A little piece of kindness

Not everyone gets into a competition over who gets the most E-cards, but many people are happy to receive them during their stay at Monument Health. “So many patients are excited to share the messages they receive, and I’m always happy when they tell me what people have written. It’s a little piece of kindness that we get to share.” Judi said. “One woman received an E-card each day from her daughter, and it was so meaningful to her. We’ve had patients receive cards from across the country, and even from all over the world. It’s incredible.”

Pete echoed this sentiment and said, “We don’t have the same restrictions on visitors that initially led to the creation of this program, but it’s still a way to stay in contact. It’s great that this is so well used by the community and even by people from far away.”

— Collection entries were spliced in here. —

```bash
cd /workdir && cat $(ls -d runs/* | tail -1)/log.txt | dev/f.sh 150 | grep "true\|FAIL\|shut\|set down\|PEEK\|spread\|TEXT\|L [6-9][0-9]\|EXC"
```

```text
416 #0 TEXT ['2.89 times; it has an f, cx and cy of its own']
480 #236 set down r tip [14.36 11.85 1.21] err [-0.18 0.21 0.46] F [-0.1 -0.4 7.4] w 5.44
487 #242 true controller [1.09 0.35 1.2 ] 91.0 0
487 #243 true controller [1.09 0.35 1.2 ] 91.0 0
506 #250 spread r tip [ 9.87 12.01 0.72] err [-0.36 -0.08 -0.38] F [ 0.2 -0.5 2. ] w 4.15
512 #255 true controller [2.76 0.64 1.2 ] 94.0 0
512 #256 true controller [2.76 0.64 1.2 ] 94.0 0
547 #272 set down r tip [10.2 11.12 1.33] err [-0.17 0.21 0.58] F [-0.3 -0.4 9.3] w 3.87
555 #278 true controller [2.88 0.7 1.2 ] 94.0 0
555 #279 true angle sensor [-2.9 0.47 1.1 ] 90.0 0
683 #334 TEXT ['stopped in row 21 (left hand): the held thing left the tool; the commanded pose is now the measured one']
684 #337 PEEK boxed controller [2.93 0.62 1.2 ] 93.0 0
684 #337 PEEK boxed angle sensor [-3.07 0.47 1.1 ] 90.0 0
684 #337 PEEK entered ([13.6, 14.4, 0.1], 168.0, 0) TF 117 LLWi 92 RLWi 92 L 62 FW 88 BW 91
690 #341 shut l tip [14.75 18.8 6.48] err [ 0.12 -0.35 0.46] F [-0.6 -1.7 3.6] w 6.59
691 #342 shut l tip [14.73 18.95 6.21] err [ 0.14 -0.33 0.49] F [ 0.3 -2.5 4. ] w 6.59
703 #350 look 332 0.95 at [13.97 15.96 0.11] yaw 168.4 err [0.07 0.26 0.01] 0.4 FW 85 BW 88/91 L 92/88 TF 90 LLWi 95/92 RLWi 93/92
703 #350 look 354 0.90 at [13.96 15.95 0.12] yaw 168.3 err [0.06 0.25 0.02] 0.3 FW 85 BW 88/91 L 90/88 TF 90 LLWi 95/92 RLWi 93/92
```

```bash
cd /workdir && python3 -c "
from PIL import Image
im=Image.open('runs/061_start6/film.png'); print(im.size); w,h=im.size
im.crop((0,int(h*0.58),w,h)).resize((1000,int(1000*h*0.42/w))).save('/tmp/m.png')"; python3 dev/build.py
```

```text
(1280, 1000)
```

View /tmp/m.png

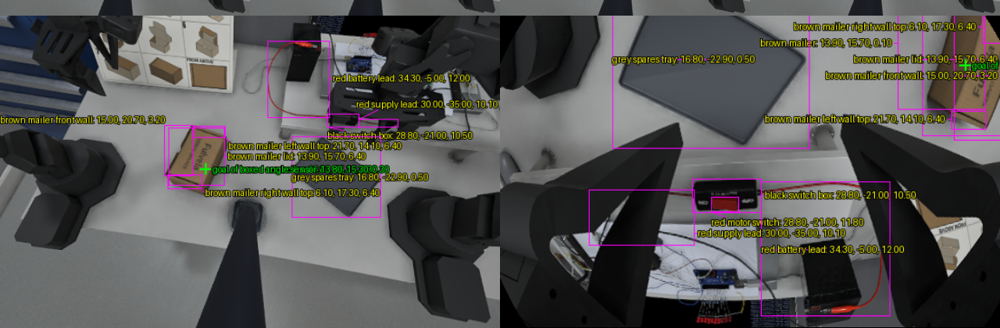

“Morale is important, and I think there’s even an argument to be made about boosting patient satisfaction, improving recovery times and maybe even improving length of stay times,” Pete added.

Isaac and Mahra agreed. “Just getting these cards from everyone, it made us feel a whole lot better about our situation. It’s powerful,” said Isaac.

“I wish this was a common thing. I wish that everyone got these because they really did brighten our time in the hospital and made us forget for a few moments that we got in this accident,” added Mahra. “We got to hear from so many different people. I know Isaac got a bunch of cards from my family members who he’s never met before, and I got them from his family members who I’ve never met before either. It’s like we got to interact and connect with these people. Even though it was unfortunate circumstances, it was really a great experience.”